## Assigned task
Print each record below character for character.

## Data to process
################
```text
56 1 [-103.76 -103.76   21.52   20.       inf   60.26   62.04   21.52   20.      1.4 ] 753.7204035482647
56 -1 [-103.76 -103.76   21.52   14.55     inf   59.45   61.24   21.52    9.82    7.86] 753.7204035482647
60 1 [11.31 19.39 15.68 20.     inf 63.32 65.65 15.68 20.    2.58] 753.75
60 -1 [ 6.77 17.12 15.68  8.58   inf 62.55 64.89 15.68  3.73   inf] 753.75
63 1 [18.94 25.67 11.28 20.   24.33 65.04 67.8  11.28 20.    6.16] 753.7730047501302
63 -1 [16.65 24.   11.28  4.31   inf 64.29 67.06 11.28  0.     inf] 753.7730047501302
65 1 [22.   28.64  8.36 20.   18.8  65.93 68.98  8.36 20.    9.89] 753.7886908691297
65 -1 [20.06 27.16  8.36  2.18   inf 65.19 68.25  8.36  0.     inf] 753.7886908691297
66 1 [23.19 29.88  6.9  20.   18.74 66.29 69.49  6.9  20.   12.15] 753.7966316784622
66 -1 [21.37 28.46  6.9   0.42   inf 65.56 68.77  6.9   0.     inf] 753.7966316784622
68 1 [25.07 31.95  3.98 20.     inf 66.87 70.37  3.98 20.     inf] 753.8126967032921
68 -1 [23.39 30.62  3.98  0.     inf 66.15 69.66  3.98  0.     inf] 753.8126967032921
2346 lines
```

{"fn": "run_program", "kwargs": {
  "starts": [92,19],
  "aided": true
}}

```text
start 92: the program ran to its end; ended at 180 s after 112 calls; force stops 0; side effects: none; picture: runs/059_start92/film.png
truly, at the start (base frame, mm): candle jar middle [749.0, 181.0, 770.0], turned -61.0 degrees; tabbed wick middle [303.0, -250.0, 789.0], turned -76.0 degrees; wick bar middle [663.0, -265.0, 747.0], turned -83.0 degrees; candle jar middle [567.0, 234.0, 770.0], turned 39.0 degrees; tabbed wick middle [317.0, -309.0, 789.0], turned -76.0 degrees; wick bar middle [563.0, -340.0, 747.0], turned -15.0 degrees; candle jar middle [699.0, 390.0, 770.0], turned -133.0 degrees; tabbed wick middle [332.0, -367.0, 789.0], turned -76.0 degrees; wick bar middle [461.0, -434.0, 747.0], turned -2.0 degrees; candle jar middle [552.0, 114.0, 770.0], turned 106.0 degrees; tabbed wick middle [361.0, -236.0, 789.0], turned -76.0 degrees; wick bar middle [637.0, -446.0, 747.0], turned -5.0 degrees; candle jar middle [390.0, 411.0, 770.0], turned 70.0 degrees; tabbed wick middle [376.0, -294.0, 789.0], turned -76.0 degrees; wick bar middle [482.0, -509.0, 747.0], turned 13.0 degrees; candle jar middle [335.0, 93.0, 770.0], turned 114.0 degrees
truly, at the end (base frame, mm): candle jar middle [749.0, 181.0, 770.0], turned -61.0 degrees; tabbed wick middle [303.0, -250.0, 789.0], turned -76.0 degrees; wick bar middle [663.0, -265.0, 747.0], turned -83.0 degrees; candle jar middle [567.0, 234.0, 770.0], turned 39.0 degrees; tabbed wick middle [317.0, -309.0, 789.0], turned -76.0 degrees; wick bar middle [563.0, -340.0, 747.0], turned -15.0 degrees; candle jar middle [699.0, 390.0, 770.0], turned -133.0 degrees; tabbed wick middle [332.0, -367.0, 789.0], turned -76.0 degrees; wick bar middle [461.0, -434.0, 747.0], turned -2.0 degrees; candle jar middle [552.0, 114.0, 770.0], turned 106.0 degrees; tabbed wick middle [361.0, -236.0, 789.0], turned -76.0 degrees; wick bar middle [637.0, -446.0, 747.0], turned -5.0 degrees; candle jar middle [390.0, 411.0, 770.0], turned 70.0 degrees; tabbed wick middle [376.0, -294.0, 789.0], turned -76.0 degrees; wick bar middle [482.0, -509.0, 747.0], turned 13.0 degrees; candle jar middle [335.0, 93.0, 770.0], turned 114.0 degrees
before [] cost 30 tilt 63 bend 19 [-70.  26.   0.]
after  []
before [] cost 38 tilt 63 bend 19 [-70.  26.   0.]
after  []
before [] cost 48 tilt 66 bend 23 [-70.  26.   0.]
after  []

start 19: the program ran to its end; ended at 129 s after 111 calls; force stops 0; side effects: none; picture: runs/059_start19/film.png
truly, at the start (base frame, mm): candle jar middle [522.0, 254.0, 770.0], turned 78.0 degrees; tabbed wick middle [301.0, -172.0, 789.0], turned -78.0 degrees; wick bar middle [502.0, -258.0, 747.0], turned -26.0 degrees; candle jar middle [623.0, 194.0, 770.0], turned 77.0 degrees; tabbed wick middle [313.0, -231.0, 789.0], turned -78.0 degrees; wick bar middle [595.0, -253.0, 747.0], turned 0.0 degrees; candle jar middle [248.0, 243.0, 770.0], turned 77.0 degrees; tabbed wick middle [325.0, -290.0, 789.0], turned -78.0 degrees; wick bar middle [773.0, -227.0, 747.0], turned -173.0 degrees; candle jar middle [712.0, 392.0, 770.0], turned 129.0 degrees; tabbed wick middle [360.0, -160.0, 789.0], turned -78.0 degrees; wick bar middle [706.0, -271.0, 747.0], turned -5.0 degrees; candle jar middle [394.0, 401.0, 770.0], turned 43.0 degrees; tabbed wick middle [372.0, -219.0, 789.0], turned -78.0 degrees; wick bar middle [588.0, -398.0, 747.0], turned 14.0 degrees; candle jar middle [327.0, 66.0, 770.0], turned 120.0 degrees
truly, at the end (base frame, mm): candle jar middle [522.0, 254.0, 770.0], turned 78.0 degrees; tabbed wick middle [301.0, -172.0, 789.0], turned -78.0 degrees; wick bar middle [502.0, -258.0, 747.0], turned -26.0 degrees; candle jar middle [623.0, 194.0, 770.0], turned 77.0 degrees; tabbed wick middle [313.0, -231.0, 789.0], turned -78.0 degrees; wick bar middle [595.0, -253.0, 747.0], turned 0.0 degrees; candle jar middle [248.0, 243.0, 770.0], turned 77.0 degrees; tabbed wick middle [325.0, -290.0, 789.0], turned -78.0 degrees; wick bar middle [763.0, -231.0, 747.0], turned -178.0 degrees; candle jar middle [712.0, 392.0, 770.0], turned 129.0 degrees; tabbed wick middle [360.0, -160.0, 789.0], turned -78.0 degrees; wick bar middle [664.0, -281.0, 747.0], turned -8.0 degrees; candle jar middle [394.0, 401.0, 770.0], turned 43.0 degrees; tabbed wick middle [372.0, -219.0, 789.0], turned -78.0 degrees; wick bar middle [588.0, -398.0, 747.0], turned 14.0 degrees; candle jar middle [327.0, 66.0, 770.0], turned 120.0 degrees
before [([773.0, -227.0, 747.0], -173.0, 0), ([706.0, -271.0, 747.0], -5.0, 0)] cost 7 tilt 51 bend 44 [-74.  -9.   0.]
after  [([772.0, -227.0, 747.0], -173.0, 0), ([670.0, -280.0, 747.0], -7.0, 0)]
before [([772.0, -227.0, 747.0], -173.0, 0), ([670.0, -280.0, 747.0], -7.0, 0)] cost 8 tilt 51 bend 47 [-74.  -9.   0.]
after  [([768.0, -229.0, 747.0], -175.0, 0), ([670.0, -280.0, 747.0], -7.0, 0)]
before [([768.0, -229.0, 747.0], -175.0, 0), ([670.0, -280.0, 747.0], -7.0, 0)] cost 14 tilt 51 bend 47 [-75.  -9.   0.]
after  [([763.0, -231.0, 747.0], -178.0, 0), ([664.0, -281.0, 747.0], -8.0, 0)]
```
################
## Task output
```text
56 1 [-103.76 -103.76   21.52   20.       inf   60.26   62.04   21.52   20.      1.4 ] 753.7204035482647
56 -1 [-103.76 -103.76   21.52   14.55     inf   59.45   61.24   21.52    9.82    7.86] 753.7204035482647
60 1 [11.31 19.39 15.68 20.     inf 63.32 65.65 15.68 20.    2.58] 753.75
60 -1 [ 6.77 17.12 15.68  8.58   inf 62.55 64.89 15.68  3.73   inf] 753.75
63 1 [18.94 25.67 11.28 20.   24.33 65.04 67.8  11.28 20.    6.16] 753.7730047501302
63 -1 [16.65 24.   11.28  4.31   inf 64.29 67.06 11.28  0.     inf] 753.7730047501302
65 1 [22.   28.64  8.36 20.   18.8  65.93 68.98  8.36 20.    9.89] 753.7886908691297
65 -1 [20.06 27.16  8.36  2.18   inf 65.19 68.25  8.36  0.     inf] 753.7886908691297
66 1 [23.19 29.88  6.9  20.   18.74 66.29 69.49  6.9  20.   12.15] 753.7966316784622
66 -1 [21.37 28.46  6.9   0.42   inf 65.56 68.77  6.9   0.     inf] 753.7966316784622
68 1 [25.07 31.95  3.98 20.     inf 66.87 70.37  3.98 20.     inf] 753.8126967032921
68 -1 [23.39 30.62  3.98  0.     inf 66.15 69.66  3.98  0.     inf] 753.8126967032921
2346 lines
```

{"fn": "run_program", "kwargs": {
  "starts": [92,19],
  "aided": true
}}

```text
start 92: the program ran to its end; ended at 180 s after 112 calls; force stops 0; side effects: none; picture: runs/059_start92/film.png
truly, at the start (base frame, mm): candle jar middle [749.0, 181.0, 770.0], turned -61.0 degrees; tabbed wick middle [303.0, -250.0, 789.0], turned -76.0 degrees; wick bar middle [663.0, -265.0, 747.0], turned -83.0 degrees; candle jar middle [567.0, 234.0, 770.0], turned 39.0 degrees; tabbed wick middle [317.0, -309.0, 789.0], turned -76.0 degrees; wick bar middle [563.0, -340.0, 747.0], turned -15.0 degrees; candle jar middle [699.0, 390.0, 770.0], turned -133.0 degrees; tabbed wick middle [332.0, -367.0, 789.0], turned -76.0 degrees; wick bar middle [461.0, -434.0, 747.0], turned -2.0 degrees; candle jar middle [552.0, 114.0, 770.0], turned 106.0 degrees; tabbed wick middle [361.0, -236.0, 789.0], turned -76.0 degrees; wick bar middle [637.0, -446.0, 747.0], turned -5.0 degrees; candle jar middle [390.0, 411.0, 770.0], turned 70.0 degrees; tabbed wick middle [376.0, -294.0, 789.0], turned -76.0 degrees; wick bar middle [482.0, -509.0, 747.0], turned 13.0 degrees; candle jar middle [335.0, 93.0, 770.0], turned 114.0 degrees
truly, at the end (base frame, mm): candle jar middle [749.0, 181.0, 770.0], turned -61.0 degrees; tabbed wick middle [303.0, -250.0, 789.0], turned -76.0 degrees; wick bar middle [663.0, -265.0, 747.0], turned -83.0 degrees; candle jar middle [567.0, 234.0, 770.0], turned 39.0 degrees; tabbed wick middle [317.0, -309.0, 789.0], turned -76.0 degrees; wick bar middle [563.0, -340.0, 747.0], turned -15.0 degrees; candle jar middle [699.0, 390.0, 770.0], turned -133.0 degrees; tabbed wick middle [332.0, -367.0, 789.0], turned -76.0 degrees; wick bar middle [461.0, -434.0, 747.0], turned -2.0 degrees; candle jar middle [552.0, 114.0, 770.0], turned 106.0 degrees; tabbed wick middle [361.0, -236.0, 789.0], turned -76.0 degrees; wick bar middle [637.0, -446.0, 747.0], turned -5.0 degrees; candle jar middle [390.0, 411.0, 770.0], turned 70.0 degrees; tabbed wick middle [376.0, -294.0, 789.0], turned -76.0 degrees; wick bar middle [482.0, -509.0, 747.0], turned 13.0 degrees; candle jar middle [335.0, 93.0, 770.0], turned 114.0 degrees
before [] cost 30 tilt 63 bend 19 [-70.  26.   0.]
after  []
before [] cost 38 tilt 63 bend 19 [-70.  26.   0.]
after  []
before [] cost 48 tilt 66 bend 23 [-70.  26.   0.]
after  []

start 19: the program ran to its end; ended at 129 s after 111 calls; force stops 0; side effects: none; picture: runs/059_start19/film.png
truly, at the start (base frame, mm): candle jar middle [522.0, 254.0, 770.0], turned 78.0 degrees; tabbed wick middle [301.0, -172.0, 789.0], turned -78.0 degrees; wick bar middle [502.0, -258.0, 747.0], turned -26.0 degrees; candle jar middle [623.0, 194.0, 770.0], turned 77.0 degrees; tabbed wick middle [313.0, -231.0, 789.0], turned -78.0 degrees; wick bar middle [595.0, -253.0, 747.0], turned 0.0 degrees; candle jar middle [248.0, 243.0, 770.0], turned 77.0 degrees; tabbed wick middle [325.0, -290.0, 789.0], turned -78.0 degrees; wick bar middle [773.0, -227.0, 747.0], turned -173.0 degrees; candle jar middle [712.0, 392.0, 770.0], turned 129.0 degrees; tabbed wick middle [360.0, -160.0, 789.0], turned -78.0 degrees; wick bar middle [706.0, -271.0, 747.0], turned -5.0 degrees; candle jar middle [394.0, 401.0, 770.0], turned 43.0 degrees; tabbed wick middle [372.0, -219.0, 789.0], turned -78.0 degrees; wick bar middle [588.0, -398.0, 747.0], turned 14.0 degrees; candle jar middle [327.0, 66.0, 770.0], turned 120.0 degrees
truly, at the end (base frame, mm): candle jar middle [522.0, 254.0, 770.0], turned 78.0 degrees; tabbed wick middle [301.0, -172.0, 789.0], turned -78.0 degrees; wick bar middle [502.0, -258.0, 747.0], turned -26.0 degrees; candle jar middle [623.0, 194.0, 770.0], turned 77.0 degrees; tabbed wick middle [313.0, -231.0, 789.0], turned -78.0 degrees; wick bar middle [595.0, -253.0, 747.0], turned 0.0 degrees; candle jar middle [248.0, 243.0, 770.0], turned 77.0 degrees; tabbed wick middle [325.0, -290.0, 789.0], turned -78.0 degrees; wick bar middle [763.0, -231.0, 747.0], turned -178.0 degrees; candle jar middle [712.0, 392.0, 770.0], turned 129.0 degrees; tabbed wick middle [360.0, -160.0, 789.0], turned -78.0 degrees; wick bar middle [664.0, -281.0, 747.0], turned -8.0 degrees; candle jar middle [394.0, 401.0, 770.0], turned 43.0 degrees; tabbed wick middle [372.0, -219.0, 789.0], turned -78.0 degrees; wick bar middle [588.0, -398.0, 747.0], turned 14.0 degrees; candle jar middle [327.0, 66.0, 770.0], turned 120.0 degrees
before [([773.0, -227.0, 747.0], -173.0, 0), ([706.0, -271.0, 747.0], -5.0, 0)] cost 7 tilt 51 bend 44 [-74.  -9.   0.]
after  [([772.0, -227.0, 747.0], -173.0, 0), ([670.0, -280.0, 747.0], -7.0, 0)]
before [([772.0, -227.0, 747.0], -173.0, 0), ([670.0, -280.0, 747.0], -7.0, 0)] cost 8 tilt 51 bend 47 [-74.  -9.   0.]
after  [([768.0, -229.0, 747.0], -175.0, 0), ([670.0, -280.0, 747.0], -7.0, 0)]
before [([768.0, -229.0, 747.0], -175.0, 0), ([670.0, -280.0, 747.0], -7.0, 0)] cost 14 tilt 51 bend 47 [-75.  -9.   0.]
after  [([763.0, -231.0, 747.0], -178.0, 0), ([664.0, -281.0, 747.0], -8.0, 0)]
```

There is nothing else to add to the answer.